Good producers do not necessarily make for good directors. Irwin Winkler, the director of De-Lovely, who has produced some of Scorsese’s best films, fell short behind the camera. And now joining his ranks is Pieter Jan Brugge, the producer of Michael Mann’s Heat and The Insider, who makes his directorial debut in The Clearing.
Brugge’s track record must have helped him get three experienced actors, Robert Redford, Helen Mirren, and Willem Dafoe, all undoubtedly intrigued by what on paper must have seemed a subtle character-driven mystery. Sadly, the film neither works as a suspenser or as a dissection of a long, stale marriage.
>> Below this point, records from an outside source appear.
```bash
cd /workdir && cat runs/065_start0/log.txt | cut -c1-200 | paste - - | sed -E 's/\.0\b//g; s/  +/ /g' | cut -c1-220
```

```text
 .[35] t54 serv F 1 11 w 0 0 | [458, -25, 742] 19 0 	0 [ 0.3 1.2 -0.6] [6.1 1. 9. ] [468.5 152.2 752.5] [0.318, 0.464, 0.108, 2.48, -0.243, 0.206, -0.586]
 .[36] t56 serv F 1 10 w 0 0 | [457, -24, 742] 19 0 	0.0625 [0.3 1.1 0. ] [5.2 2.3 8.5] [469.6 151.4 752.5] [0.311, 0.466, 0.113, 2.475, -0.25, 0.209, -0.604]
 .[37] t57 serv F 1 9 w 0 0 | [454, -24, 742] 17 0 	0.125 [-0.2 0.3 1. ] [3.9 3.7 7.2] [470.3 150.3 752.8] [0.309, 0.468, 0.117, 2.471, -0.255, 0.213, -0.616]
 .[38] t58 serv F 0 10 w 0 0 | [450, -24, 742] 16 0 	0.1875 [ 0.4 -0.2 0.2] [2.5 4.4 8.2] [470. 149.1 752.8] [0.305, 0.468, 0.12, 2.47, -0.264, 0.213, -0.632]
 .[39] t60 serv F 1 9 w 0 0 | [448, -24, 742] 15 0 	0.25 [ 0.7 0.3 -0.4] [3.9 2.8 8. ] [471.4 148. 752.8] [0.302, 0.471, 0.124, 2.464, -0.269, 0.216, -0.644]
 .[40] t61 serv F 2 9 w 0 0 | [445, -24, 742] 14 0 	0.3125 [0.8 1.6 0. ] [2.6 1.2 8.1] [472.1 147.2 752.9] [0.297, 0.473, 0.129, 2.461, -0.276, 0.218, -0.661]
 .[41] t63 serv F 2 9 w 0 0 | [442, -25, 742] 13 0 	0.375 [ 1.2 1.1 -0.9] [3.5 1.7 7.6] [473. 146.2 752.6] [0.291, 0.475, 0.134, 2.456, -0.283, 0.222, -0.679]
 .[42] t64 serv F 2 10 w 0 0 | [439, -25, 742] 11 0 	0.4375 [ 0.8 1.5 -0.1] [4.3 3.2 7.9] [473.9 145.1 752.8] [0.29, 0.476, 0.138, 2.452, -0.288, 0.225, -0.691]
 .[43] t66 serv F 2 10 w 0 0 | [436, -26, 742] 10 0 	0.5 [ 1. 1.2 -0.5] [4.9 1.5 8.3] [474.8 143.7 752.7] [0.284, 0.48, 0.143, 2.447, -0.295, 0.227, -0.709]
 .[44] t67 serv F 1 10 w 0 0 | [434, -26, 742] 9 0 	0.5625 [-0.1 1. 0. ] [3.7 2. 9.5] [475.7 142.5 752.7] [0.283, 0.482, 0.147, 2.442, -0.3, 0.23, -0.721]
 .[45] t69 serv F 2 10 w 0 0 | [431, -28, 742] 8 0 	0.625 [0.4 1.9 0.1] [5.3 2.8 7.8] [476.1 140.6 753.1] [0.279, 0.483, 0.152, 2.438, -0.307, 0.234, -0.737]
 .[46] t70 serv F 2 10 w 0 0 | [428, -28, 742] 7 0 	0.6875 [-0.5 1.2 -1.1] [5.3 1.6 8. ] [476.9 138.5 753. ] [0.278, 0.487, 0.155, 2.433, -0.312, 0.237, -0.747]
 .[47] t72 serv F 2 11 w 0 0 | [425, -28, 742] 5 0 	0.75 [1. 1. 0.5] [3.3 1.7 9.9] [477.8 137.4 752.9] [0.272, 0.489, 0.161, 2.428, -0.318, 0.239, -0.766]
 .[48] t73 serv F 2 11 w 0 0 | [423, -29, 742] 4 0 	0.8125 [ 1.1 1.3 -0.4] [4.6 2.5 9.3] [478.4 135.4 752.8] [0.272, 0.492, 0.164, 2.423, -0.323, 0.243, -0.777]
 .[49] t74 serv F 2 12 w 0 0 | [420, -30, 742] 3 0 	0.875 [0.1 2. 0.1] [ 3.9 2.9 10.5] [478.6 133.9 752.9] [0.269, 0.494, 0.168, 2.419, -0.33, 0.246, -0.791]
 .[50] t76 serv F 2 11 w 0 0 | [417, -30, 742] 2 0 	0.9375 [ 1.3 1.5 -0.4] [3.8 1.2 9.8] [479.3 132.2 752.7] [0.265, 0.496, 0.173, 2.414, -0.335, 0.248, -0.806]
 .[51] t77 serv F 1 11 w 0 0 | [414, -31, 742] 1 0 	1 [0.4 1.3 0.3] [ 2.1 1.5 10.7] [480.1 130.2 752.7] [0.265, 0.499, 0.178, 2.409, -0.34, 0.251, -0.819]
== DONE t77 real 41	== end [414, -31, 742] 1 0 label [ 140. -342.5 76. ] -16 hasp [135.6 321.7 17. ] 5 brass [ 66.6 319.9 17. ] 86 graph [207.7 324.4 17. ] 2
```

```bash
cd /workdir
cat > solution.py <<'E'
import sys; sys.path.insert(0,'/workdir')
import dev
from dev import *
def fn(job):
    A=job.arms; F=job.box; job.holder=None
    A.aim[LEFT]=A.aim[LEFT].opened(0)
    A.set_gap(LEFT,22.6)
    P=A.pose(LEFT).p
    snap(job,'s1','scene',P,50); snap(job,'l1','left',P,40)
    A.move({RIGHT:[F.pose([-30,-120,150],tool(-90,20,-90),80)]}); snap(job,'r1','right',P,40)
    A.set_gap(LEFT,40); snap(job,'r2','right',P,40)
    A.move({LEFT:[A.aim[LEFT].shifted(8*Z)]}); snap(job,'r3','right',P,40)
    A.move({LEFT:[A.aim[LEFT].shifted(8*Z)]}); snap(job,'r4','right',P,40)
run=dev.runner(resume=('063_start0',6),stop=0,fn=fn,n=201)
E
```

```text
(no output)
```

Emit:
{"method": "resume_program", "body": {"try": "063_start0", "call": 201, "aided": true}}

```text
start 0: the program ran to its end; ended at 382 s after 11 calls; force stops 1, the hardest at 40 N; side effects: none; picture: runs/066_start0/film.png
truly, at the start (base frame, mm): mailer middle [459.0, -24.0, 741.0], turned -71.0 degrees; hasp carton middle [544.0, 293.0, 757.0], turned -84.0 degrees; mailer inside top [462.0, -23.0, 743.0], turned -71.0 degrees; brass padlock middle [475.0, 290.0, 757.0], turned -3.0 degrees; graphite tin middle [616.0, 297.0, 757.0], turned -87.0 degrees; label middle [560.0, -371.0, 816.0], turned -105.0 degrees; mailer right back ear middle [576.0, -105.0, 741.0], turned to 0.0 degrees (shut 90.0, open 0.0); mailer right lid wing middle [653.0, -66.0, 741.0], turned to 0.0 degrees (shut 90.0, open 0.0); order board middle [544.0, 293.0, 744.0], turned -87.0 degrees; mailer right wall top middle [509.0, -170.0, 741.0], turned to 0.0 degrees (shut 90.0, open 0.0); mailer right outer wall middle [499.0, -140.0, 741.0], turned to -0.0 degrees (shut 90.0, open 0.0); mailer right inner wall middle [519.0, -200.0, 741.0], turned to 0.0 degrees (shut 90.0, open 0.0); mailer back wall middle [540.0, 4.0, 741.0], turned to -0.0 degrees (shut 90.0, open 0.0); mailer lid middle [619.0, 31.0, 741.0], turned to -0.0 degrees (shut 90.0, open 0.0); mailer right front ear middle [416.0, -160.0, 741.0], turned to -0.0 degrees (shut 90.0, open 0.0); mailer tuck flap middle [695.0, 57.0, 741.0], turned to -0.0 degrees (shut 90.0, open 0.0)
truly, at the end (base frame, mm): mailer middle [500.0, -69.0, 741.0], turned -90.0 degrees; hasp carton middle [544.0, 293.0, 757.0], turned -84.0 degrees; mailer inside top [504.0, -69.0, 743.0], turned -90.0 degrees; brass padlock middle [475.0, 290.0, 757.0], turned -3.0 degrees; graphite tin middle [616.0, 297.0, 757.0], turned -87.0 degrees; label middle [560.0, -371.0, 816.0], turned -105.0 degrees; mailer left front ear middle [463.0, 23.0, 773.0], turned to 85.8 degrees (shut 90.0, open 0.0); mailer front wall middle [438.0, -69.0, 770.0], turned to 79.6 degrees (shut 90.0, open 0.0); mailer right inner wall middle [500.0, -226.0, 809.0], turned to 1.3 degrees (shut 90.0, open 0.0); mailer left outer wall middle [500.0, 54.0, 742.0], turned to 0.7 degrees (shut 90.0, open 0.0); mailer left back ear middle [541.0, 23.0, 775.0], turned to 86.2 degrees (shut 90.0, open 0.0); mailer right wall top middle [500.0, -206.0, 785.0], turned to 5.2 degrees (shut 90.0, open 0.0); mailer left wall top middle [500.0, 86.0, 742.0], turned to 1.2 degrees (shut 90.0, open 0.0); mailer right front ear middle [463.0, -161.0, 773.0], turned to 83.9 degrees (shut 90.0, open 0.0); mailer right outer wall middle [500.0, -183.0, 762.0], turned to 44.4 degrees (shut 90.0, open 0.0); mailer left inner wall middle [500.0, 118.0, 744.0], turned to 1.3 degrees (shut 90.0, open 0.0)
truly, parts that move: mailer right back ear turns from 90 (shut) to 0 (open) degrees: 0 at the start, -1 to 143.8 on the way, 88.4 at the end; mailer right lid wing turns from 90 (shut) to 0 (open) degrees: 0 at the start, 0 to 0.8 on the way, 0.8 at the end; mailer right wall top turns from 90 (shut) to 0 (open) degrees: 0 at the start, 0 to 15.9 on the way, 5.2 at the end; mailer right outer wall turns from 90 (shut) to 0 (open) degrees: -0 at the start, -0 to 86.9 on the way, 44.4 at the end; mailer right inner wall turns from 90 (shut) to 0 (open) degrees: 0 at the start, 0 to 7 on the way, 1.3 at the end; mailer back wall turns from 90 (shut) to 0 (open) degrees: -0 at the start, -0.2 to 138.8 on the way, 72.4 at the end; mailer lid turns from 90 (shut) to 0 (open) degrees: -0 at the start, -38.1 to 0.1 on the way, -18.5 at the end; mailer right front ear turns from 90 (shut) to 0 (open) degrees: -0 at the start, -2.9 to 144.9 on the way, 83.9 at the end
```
Nor is The Clearing effective as a star vehicle for the first teaming of Redford and Mirren. Brugge’s tasteful discretion and subtlety result in a listless drama that’s all talk and no action, and even the talk is not particularly poignant.
The first ten minutes are promising, cashing in on Redford’s stoic manner and strong physical presence, even if he has to play a character with the most cliche name possible, Wayne Hayes; the name sounds like a Bruce Wills hero in a standard actioner. A shrewd, self-made businessman, Hayes’ wealth comes from the rental car business.
When the story begins what appears to be a typical morning for Hayes and wife Eileen (Mirren) in their coldly opulent home turns out to be a nightmare. At a gunpoint, Hayes, clueless, is abducted in his driveway by Arnold Mack (Dafoe), a hit man for hire.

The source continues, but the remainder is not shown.